Widely acclaimed for his work completing Robert Jordan’s Wheel of Time saga, Brandon Sanderson now begins a grand cycle of his own, one every bit as ambitious and immersive.
Roshar is a world of stone and storms. Uncanny tempests of incredible power sweep across the rocky terrain so frequently that they have shaped ecology and civilization alike. Animals hide in shells, trees pull in branches, and grass retracts into the soilless ground. Cities are built only where the topography offers shelter.
It has been centuries since the fall of the 10 consecrated orders known as the Knights Radiant, but their Shardblades and Shardplate remain: mystical swords and suits of armor that transform ordinary men into near-invincible warriors. Wars were fought for them, and won by them. One such war rages on the Shattered Plains. There, Kaladin has been reduced to slavery. In a war that makes no sense, where 10 armies fight separately against a single foe, he struggles to save his men and to fathom the leaders who consider them expendable.
Brightlord Dalinar Kholin commands one of those other armies.

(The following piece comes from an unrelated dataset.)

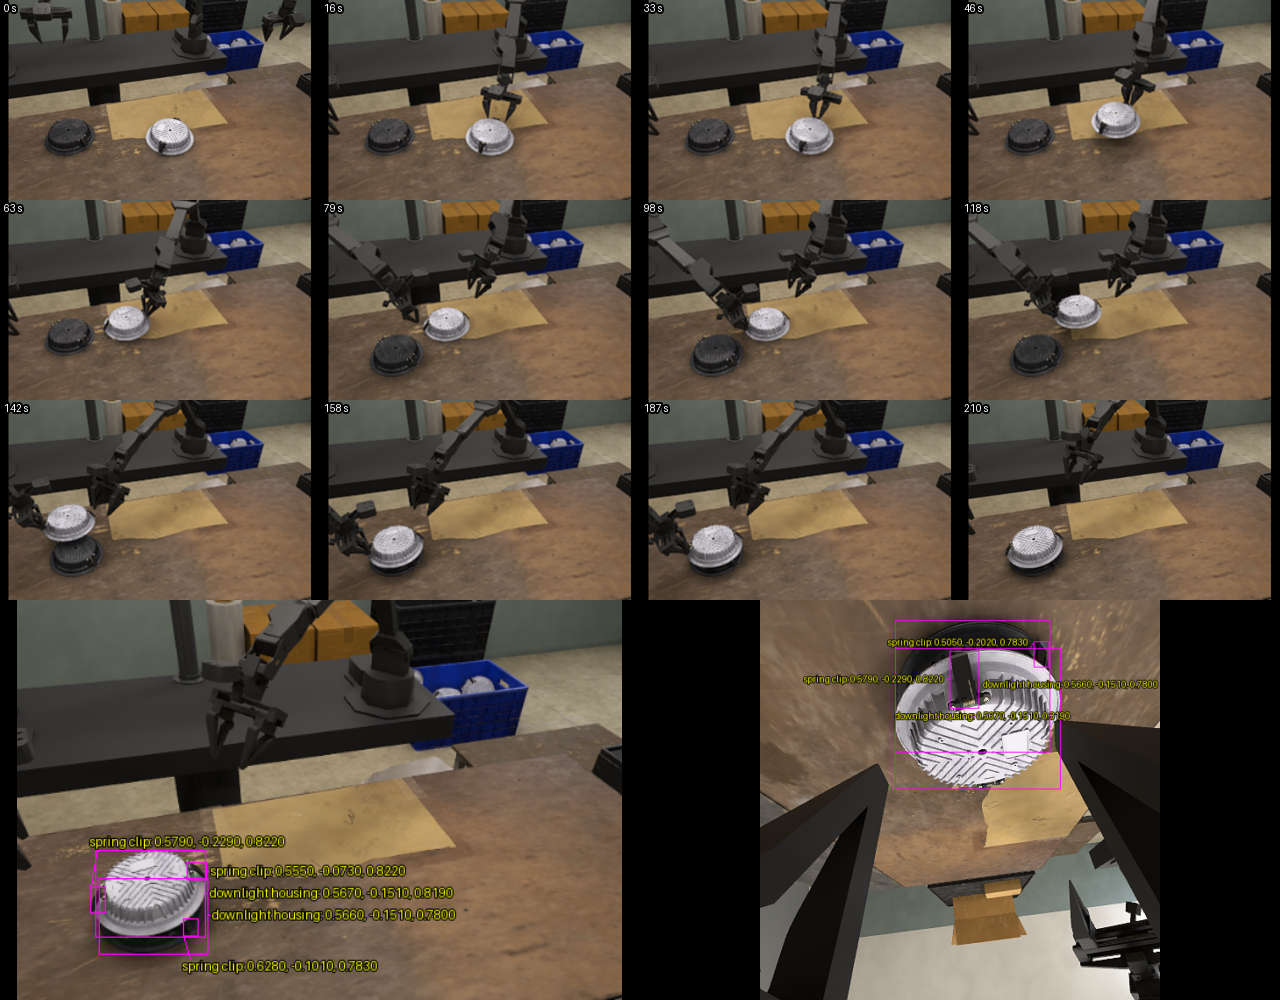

Like his brother, the late king, he is fascinated by an ancient text called The Way of Kings. Troubled by visions of ancient times and the Knights Radiant, he has begun to doubt his own sanity.
Across the ocean, an untried young woman named Shallan seeks to train under an eminent scholar and notorious heretic, Dalinar’s niece, Jasnah. Though she genuinely loves learning, Shallan’s motives are less than pure. As she plans a daring theft, her research for Jasnah hints at secrets of the Knights Radiant and the true cause of the war.
©2010 Dragonsteel Entertaiment, LLC (P)2010 Macmillan Audio
The story is amazingly well written. There is plenty of character development as well as intense action. But the performance of the two narrators was just incredible. I was really very impressed with both of them.
Kaladin has to be my favorite character, but Delinar Kholin is as close as 2nd place gets. Both characters were relatable in ways, yet admirable. The author develops them well and helps you understand the decisions they make.
No spoilers, but this book finishes quite strongly.
This book has my highest recommendation. I can't wait to start the second book in the series.
I loved this book, the narrators, the characters, the plot, the different settings. Great way to pass the hours while road tripping ! Can't wait to get the sequel with my next credit!
Captivating from beginning to end.
Would recommend to anyone who is a fan of epic fantasy.
Starting book 2 today!
Also China Miéville, Peter Hamilton, good space-opera, No Zombies, Apocalypses, Women who sigh and go weak at the knees when seeing a man!
Although I found this book and it's cast of characters fascinating and mostly totally engaging, there were episodic developments that I felt were either unnecessary or dragged out too long. So, as I stated, a bit of editing wouldn't have hurt the book or any of the stories imho. On the other hand, for all I know, this is the heavily edited version! Lol!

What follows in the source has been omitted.